La respuesta internacional tampoco ayudó a estabilizar la situación. Intervenciones militares como la operación Serval y luego Barkhane, lideradas por Francia, intentaron frenar el avance yihadista, pero generaron rechazo en parte de la población y fricciones con las autoridades locales. La posterior llegada de la misión de la ONU, MINUSMA, trajo cierto apoyo logístico y humanitario, pero enfrentó enormes limitaciones y se convirtió en uno de los despliegues más mortíferos de la organización. En paralelo, la creciente influencia de compañías militares privadas y actores extrarregionales contribuyó a complejizar aún más el panorama.
El deterioro político de Mali agravó la crisis. Desde 2020, el país atravesó dos golpes de Estado que desarticularon la ya frágil institucionalidad. La junta militar prometió restaurar el orden, pero la violencia se expandió hacia el centro del país, especialmente en las regiones de Mopti y Ségou, donde comunidades enteras quedaron atrapadas entre milicias étnicas, grupos islamistas y fuerzas estatales acusadas de abusos. El conflicto dejó de ser un fenómeno localizado para convertirse en una herida abierta que atraviesa todo el país.
En este contexto, la guerra en Mali se convirtió en un ejemplo doloroso de cómo la violencia puede transformarse en una economía. El control de rutas comerciales clandestinas, el tráfico de armas, drogas y personas, y la imposición de tributos ilegales permiten a múltiples actores financiarse y perpetuar el conflicto. La guerra, para muchos de ellos, es más rentable que la paz. La población civil, sin embargo, paga el costo más alto. Masacres comunitarias, desplazamientos forzados, reclutamiento de menores, inseguridad alimentaria y la destrucción de medios de vida rurales forman parte del día a día. El hambre es una herramienta de sometimiento, y el cuerpo humano se convierte en territorio de disputa.
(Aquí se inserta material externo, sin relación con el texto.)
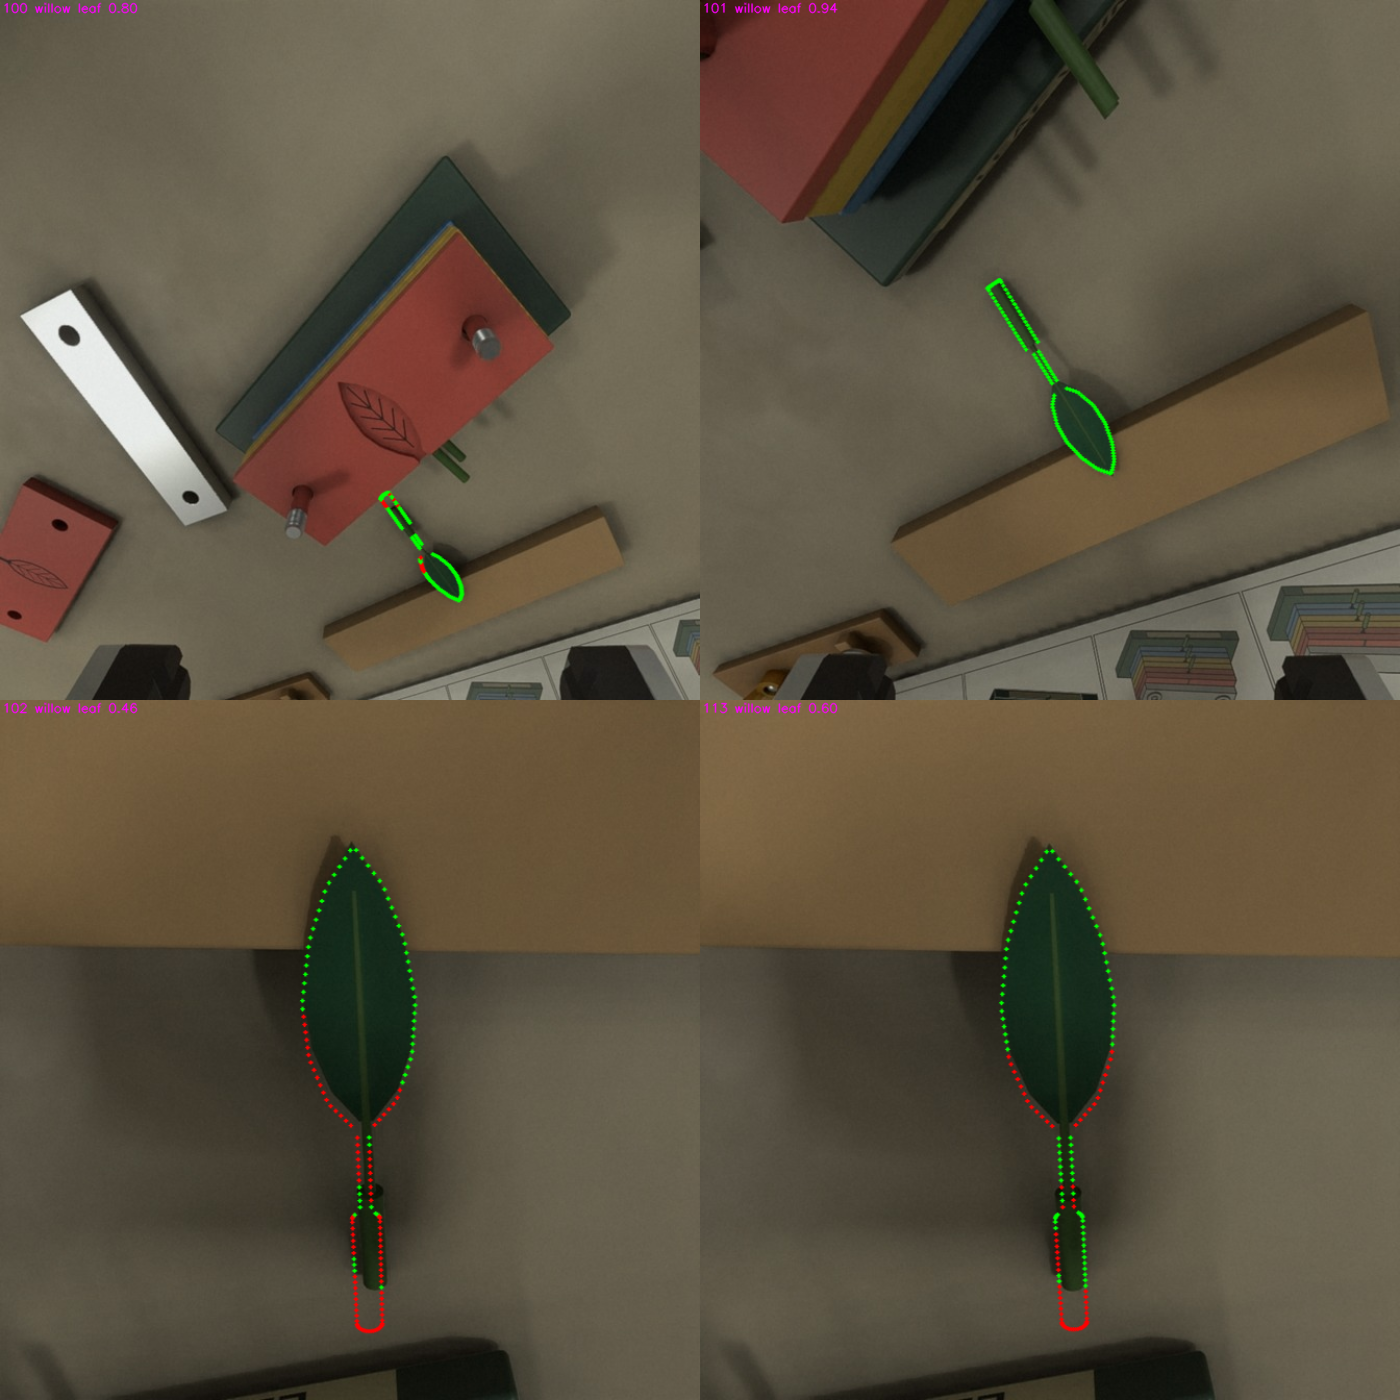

Lo más inquietante es el silencio. Las crisis prolongadas pierden atractivo mediático, y la comunidad internacional suele tratarlas como problemas crónicos que no merecen prioridad. Mali se convierte así en un conflicto incómodo: demasiado complejo para explicarlo en dos frases, demasiado lejos de los intereses estratégicos de las grandes potencias, demasiado desgastado para mantener atención. La invisibilidad es un arma. Lo que no se ve, no se debate, y lo que no se debate, no se resuelve.
Recordar Mali es recordar que las guerras no se sostienen solo con armas, sino con indiferencia. Es reconocer que detrás de cada informe técnico hay familias huyendo, jóvenes sin futuro, aldeas arrasadas y cuerpos que desaparecen en un desierto vasto y silencioso. También es admitir que la seguridad del Sahel afecta al mundo entero, desde los flujos migratorios hasta el avance del extremismo transnacional. Ignorarla no la hace menos real.
Mali no necesita compasión pasajera, sino voluntad política, compromiso internacional sostenido y una estrategia que incluya justicia, desarrollo y participación comunitaria. Nombrar lo que ocurre es el primer paso para romper el silencio que envuelve a uno de los conflictos más olvidados de nuestro tiempo.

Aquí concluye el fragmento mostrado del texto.